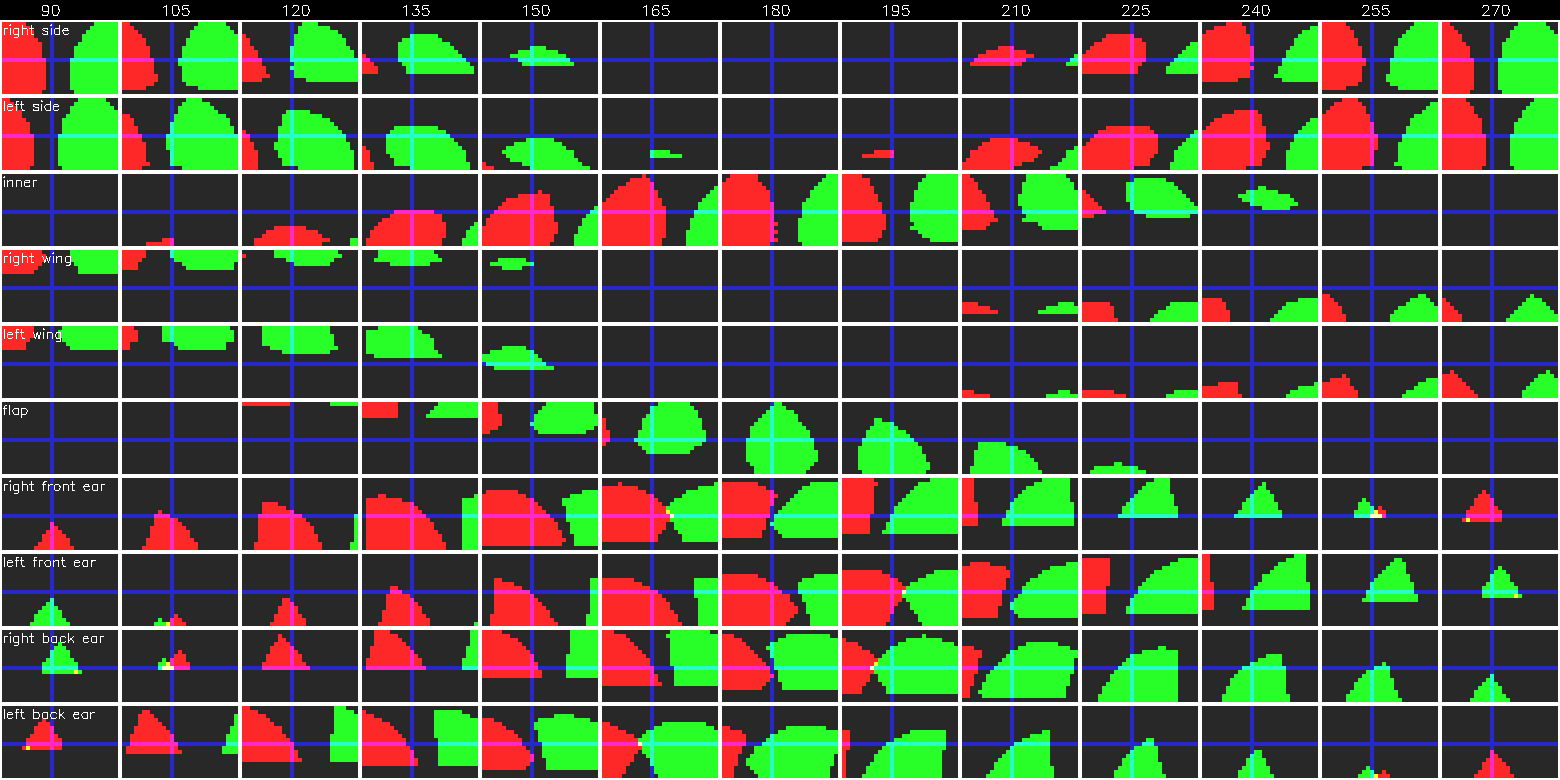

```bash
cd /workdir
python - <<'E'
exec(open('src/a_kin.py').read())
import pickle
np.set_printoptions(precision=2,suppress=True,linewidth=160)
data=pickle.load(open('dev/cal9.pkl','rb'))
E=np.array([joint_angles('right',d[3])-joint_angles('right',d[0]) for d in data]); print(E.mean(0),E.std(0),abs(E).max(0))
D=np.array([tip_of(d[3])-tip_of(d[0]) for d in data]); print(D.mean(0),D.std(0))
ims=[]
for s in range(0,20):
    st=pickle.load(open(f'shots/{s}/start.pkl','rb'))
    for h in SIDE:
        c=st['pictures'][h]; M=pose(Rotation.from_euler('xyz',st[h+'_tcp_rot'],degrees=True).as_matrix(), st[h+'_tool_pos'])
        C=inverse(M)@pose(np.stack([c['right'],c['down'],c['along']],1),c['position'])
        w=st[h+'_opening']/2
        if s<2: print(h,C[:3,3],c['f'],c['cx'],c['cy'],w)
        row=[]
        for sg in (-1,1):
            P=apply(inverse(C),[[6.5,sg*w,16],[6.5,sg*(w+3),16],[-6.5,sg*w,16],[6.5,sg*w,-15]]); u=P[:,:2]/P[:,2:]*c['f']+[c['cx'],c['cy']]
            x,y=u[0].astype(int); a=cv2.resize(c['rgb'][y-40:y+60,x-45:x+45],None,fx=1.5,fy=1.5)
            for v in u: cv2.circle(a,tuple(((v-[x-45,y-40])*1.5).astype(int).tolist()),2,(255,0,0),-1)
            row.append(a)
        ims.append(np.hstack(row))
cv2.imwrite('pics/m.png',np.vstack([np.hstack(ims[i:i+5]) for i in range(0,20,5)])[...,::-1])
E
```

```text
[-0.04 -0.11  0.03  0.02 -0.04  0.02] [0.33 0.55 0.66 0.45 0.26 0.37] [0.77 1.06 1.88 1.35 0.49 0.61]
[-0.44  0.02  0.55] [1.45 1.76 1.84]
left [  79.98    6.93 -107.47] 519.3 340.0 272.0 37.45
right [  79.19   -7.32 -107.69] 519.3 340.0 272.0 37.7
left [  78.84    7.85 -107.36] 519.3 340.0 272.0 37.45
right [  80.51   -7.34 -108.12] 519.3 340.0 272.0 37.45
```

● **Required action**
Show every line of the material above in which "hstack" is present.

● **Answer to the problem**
        ims.append(np.hstack(row))
cv2.imwrite('pics/m.png',np.vstack([np.hstack(ims[i:i+5]) for i in range(0,20,5)])[...,::-1])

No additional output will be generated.